My test is inserting 10 rows, each with 2M columns.  I do it in 200 rounds, 
each round I insert 10k columns in each of the 10 rows.

Qualifiers are incremented binary longs (1 -> 2M), so 8 bytes.  Values are 
randomized binary data of fixed length.  By varying the size of the value (have 
tried between 8 and 32 bytes per value), I can get different behavior.  

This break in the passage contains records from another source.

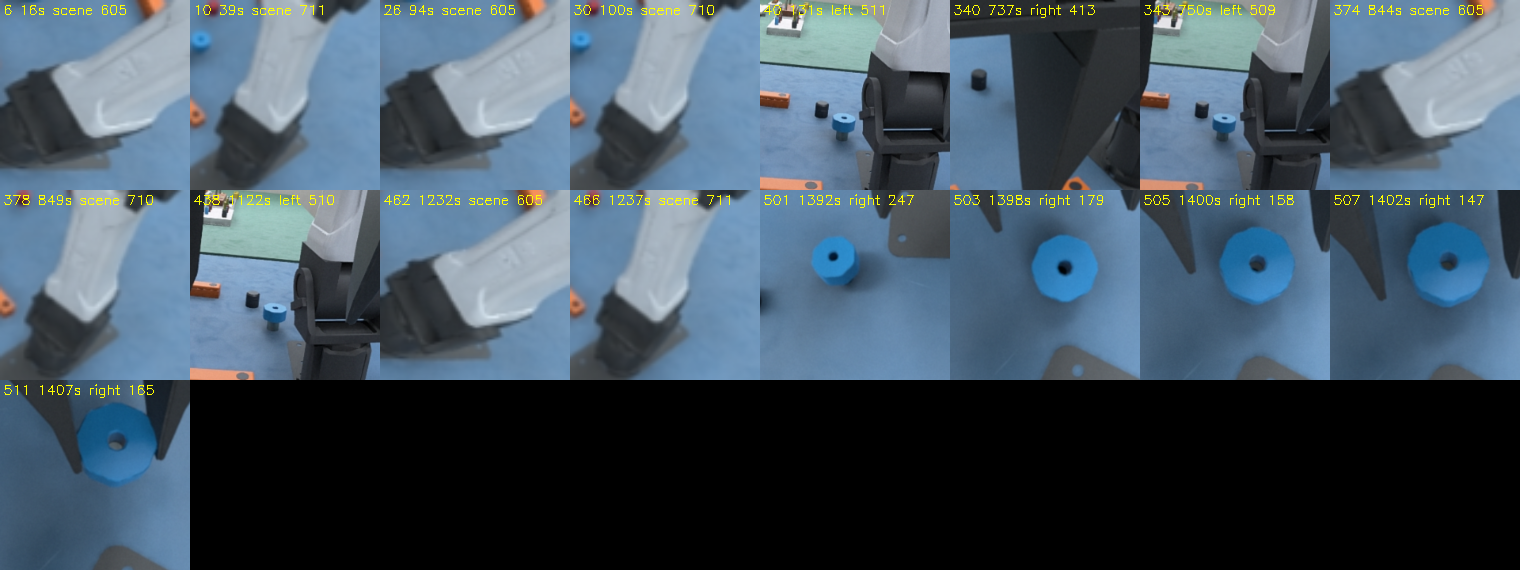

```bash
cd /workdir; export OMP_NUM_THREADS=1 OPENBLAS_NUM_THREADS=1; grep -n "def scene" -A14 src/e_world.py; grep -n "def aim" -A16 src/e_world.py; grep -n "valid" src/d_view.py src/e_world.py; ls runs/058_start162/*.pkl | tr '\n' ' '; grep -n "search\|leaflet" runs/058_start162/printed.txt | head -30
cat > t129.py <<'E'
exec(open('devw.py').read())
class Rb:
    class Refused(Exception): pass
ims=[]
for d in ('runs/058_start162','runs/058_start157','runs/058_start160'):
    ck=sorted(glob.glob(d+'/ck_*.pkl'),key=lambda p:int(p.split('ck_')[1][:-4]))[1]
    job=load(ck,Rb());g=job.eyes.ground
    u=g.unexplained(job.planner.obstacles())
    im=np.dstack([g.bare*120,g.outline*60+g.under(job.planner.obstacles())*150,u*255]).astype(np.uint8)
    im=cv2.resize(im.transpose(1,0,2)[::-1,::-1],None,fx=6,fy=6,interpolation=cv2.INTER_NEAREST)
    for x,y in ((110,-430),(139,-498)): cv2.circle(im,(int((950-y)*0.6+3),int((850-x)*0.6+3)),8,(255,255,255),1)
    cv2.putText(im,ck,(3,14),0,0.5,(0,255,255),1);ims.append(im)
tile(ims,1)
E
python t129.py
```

With not much memory to give the RS, I run into OOME problems when serializing 
the Result.  I'm going to rerun tests at higher value sizes and get some clean 
logs to look at, making sure I have block caching disabled so it doesn't hog 
heap.

However, with 8 byte values I'm able to import without a problem (causes 
several splits, in the end we have 5 regions for the 10 rows).  In addition to 
the import test, I'm also scanning these 10 rows in two ways.  A full scan (all 
in family) as well as a skip scan (i'm asking for two specific columns, 
qualifier=1 and qualifier=1888888, so beginning and end of each row).

{noformat}
Inserted 10 rows each with 2000000 total columns in 344566ms (34456.6ms/row)

Skip Scanner open
Row [row0] Scanned, Contains 2 Columns (10155 ms)
Row [row1] Scanned, Contains 2 Columns (9978 ms)
Row [row2] Scanned, Contains 2 Columns (10675 ms)
Row [row3] Scanned, Contains 2 Columns (9608 ms)
Row [row4] Scanned, Contains 2 Columns (11703 ms)
Row [row5] Scanned, Contains 2 Columns (12103 ms)
Row [row6] Scanned, Contains 2 Columns (6828 ms)
Row [row7] Scanned, Contains 2 Columns (6603 ms)
Row [row8] Scanned, Contains 2 Columns (6331 ms)
Row [row9] Scanned, Contains 2 Columns (6553 ms)
Scanned 10 rows in 90551ms (9055.1ms/row)

Full Scanner open
Row [row0] Scanned, Contains 2000000 Columns (14374 ms)
Row [row1] Scanned, Contains 2000000 Columns (14879 ms)
Row [row2] Scanned, Contains 2000000 Columns (14053 ms)
Row [row3] Scanned, Contains 2000000 Columns (14263 ms)
Row [row4] Scanned, Contains 2000000 Columns (8811 ms)
Row [row5] Scanned, Contains 2000000 Columns (10327 ms)
Row [row6] Scanned, Contains 2000000 Columns (9757 ms)
Row [row7] Scanned, Contains 2000000 Columns (9343 ms)
Row [row8] Scanned, Contains 2000000 Columns (9526 ms)
Row [row9] Scanned, Contains 2000000 Columns (10004 ms)
Scanned 10 rows in 115342ms (11534.2ms/row)
{noformat}

Repeated runs improve performance, and ordering of the two types of scans makes 
a difference.  Block cache is off so we're seeing the effect of the linux file 
cache.

> If millions of columns in a column family, hbase scanner won't come up
> ----------------------------------------------------------------------
>
>                 Key: HBASE-867
>                 URL: https://issues.apache.org/jira/browse/HBASE-867
>             Project: Hadoop HBase
>          Issue Type: Bug
>            Reporter: stack
>            Assignee: Jonathan Gray
>            Priority: Critical
>             Fix For: 0.20.0
>
>
> Our Daniel has uploaded a table that has a column family with millions of 
> columns in it.  He can get items from the table promptly specifying row and 
> column.  Scanning is another matter.  Thread dumping I see we're stuck in the 
> scanner constructor nexting through cells.